In the rate law, the rate constant gives us information about how fast a reaction proceeds under given conditions. Its value can be influenced by several factors, including temperature and the presence of a catalyst. For the given exercise, the units of the rate constant were determined by isolating 'k' in the rate law equation:

\[ k = \frac{1}{\text{s} * \text{mol}^{\frac{1}{2}} * \text{L}^{\frac{1}{2}}} \] This demonstrates the relationship between the rate of reaction and the concentration terms of the reactants. Understanding the rate constant helps chemists design and control chemical reactions better.

Chemical Reactions

Chemical reactions involve the transformation of reactants into products. Each chemical reaction has a distinct mechanism, which is the step-by-step sequence of elementary reactions by which overall chemical change occurs. These mechanisms underpin the rate laws that describe the reaction.

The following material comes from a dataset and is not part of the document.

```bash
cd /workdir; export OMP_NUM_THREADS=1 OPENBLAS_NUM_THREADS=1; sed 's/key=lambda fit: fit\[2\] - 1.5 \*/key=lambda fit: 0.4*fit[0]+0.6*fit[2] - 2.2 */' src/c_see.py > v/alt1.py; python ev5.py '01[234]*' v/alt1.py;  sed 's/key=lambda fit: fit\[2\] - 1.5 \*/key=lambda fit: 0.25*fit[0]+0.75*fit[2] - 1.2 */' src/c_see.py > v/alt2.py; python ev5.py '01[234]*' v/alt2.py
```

Using the given exercise as an example, the chlorination of chloroform involves a reaction between \( \mathrm{Cl}_{2}(g) \) and \( \mathrm{CHCl}_{3}(g) \). During this transformation, different bonds break and new bonds form, resulting in products \( \mathrm{HCl}(g) \) and \( \mathrm{CCl}_{4}(g) \). The stoichiometry of this particular reaction tells us the proportion of reactants that combine to form to the products.

Chemical reactions occur at different rates, and comprehending these rates aids in predicting how fast and to what extent the conversion will proceed. Understanding chemical reactions at a deeper level can also elucidate the dynamic interaction of molecules during the process.

Stoichiometry

Stoichiometry is a fundamental concept in chemistry that helps us relate the quantities of reactants and products in a chemical reaction. It stems from the balanced chemical equation that represents a chemical reaction. Each coefficient in this equation indicates the relative number of moles of a given species.

For the reaction given in the exercise, knowing that one mole of \( \mathrm{Cl}_{2} \) reacts with one mole of \( \mathrm{CHCl}_{3} \) to form one mole of \( \mathrm{HCl} \) and one mole of \( \mathrm{CCl}_{4} \) allows us to determine how much of each substance is consumed or produced in the process.

Stoichiometry is vital for calculating reactant amounts needed or predicting amounts of products formed. This relationship not only aids in performing practical chemical calculations but also provides insight into the economy of reactions. It guides chemists in formulating precise proportions and enhances efficiency in industrial chemical processes.